Fixed it!

I am having a bad day. It’s Saturday night and I am googling mononucleosis symptoms, so that should give you some idea of how things are going. I had to work most of the day, although I did make it to the gym first. I have to say, it was pretty validating to be able to say “I had a lung infection” when the Master Trainer(TM) asked me where I’d been.

Anyway, the board meeting was four hours in the middle of the day, so I skipped lunch and then went out with my colleagues for a glass of wine when it was over. We had some fries with truffle oil and salted caramel popcorn (omg) but by the time I left, it was nearly 6 pm and I was desperate for a real meal. (I was also in a fair amount of pain – there’s a gland in my throat that’s been bothering me, and today it’s hurting every time I swallow.)


Knowing I had very little food in the house, I had planned to stop by Busboys and Poets on the way home – Busboys is one of the few restaurants in DC that has reliable vegan options, and their vegan nachos are both gluten-free and delicious. They’re also no longer available for takeout orders, which was crushing, given my state of mind. The Chipotle next door had a line to the door, so I ended up at Sweetgreen. Raw greens are not easy for me on a good day, and even though I ordered a salad that included quinoa and tofu, what I got was basically a bowl of raw spinach and kale.

So now I’m near tears from pain and frustration and I’ve got a useless $8 salad. (Also, yes, this post is whiny, privileged b.s. It’s supposed to be about how I’m dealing with IBS though, so I’m getting to that next.)




Starting to look more digestible…

Step One: Throw on some quinoa.

Step Two: Heat some oil in a wok and add the giant salad. I covered the wok and let this cook down for about five minutes on medium heat. It turned into two good-sized servings of vegetables. As you can see, there wasn’t much quinoa to speak of in the original salad.

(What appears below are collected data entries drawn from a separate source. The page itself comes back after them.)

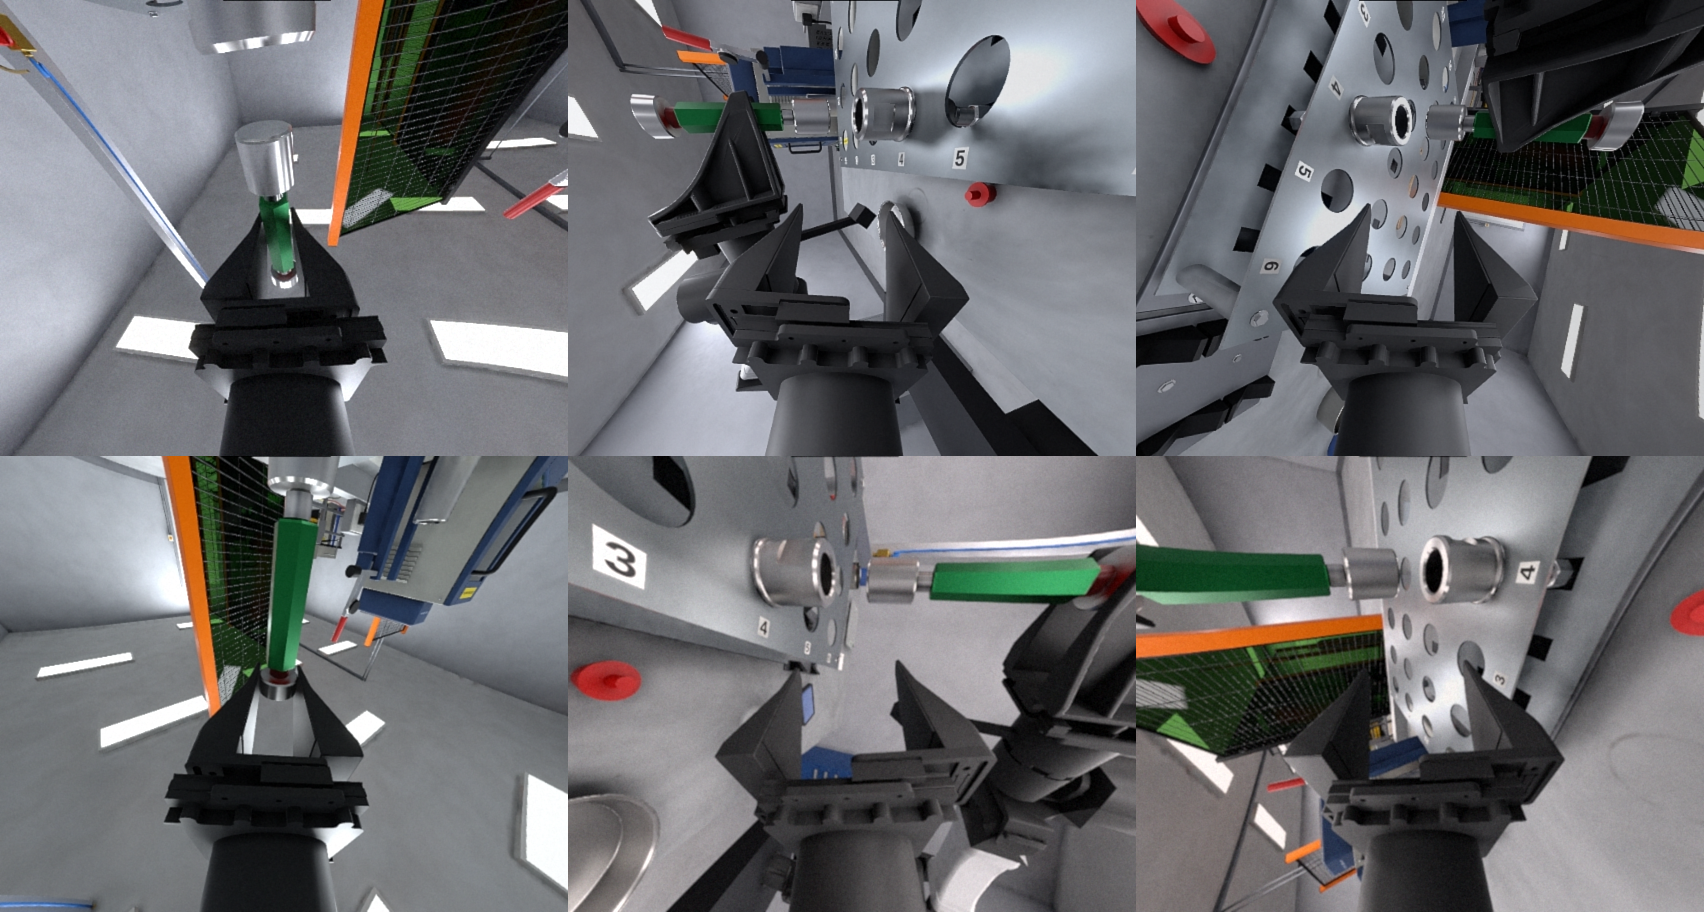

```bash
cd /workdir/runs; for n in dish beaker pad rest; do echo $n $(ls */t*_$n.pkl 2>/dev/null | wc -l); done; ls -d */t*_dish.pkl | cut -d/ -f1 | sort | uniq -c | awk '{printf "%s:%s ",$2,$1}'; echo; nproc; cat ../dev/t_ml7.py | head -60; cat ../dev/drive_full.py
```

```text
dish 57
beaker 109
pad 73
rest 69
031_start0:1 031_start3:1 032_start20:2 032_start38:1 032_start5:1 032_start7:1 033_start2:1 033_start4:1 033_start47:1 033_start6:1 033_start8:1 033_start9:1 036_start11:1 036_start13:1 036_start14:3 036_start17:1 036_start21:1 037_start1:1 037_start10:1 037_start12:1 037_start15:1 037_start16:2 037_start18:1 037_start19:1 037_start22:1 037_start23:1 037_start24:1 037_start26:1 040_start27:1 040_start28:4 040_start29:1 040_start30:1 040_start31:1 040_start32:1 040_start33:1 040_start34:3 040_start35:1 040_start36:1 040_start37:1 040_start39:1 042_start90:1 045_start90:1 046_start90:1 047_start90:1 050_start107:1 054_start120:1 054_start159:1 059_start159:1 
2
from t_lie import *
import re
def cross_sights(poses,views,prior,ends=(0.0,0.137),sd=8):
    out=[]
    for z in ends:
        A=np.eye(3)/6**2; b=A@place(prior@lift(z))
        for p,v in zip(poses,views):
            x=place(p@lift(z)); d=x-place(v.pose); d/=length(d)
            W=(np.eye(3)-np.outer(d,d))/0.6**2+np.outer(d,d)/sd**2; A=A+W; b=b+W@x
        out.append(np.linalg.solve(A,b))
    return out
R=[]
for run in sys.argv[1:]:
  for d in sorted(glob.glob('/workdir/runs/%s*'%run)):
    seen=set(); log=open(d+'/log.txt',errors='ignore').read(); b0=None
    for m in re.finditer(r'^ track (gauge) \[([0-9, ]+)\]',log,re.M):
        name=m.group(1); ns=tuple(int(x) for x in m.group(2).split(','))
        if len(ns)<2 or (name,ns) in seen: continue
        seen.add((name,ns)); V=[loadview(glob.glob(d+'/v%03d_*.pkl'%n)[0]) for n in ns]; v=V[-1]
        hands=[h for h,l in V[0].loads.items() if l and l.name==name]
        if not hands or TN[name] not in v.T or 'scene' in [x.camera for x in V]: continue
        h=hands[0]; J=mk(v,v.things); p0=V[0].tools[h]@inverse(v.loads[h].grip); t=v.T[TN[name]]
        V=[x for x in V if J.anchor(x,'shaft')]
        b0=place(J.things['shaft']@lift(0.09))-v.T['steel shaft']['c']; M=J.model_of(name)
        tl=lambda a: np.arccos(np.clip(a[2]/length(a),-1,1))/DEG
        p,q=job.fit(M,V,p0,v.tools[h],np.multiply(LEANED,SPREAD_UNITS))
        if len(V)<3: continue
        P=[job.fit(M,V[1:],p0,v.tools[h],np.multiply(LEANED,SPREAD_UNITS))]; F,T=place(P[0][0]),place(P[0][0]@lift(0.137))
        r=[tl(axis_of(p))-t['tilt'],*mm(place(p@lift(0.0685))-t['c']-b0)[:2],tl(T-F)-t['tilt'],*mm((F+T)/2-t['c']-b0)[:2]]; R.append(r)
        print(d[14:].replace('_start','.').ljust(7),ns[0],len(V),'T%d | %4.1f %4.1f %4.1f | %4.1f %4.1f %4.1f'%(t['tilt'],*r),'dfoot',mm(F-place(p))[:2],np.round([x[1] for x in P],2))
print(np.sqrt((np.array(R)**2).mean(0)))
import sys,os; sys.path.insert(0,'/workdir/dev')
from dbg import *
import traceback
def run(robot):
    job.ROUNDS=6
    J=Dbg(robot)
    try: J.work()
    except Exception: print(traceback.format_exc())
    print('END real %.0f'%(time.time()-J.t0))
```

Step Three: Open a can of garbanzo beans, drain and rinse.

Step Four: Combine about a cup of cooked quinoa, 1/2 a cup of garbanzo beans, about 1/2 the veggies and a tablespoon of nutritional yeast in a bowl.




Step Five: Enjoy your IBS-friendly “salad.”

This turned out to be pretty damn delicious, although a lot more labor intensive than I had originally planned for this evening. I’m supposed to be meeting friends to celebrate someone’s new job, but I’m waiting for the pain killers to kick in. Either that, or I’m spending a rockin’ Saturday night on the couch watching The Tudors.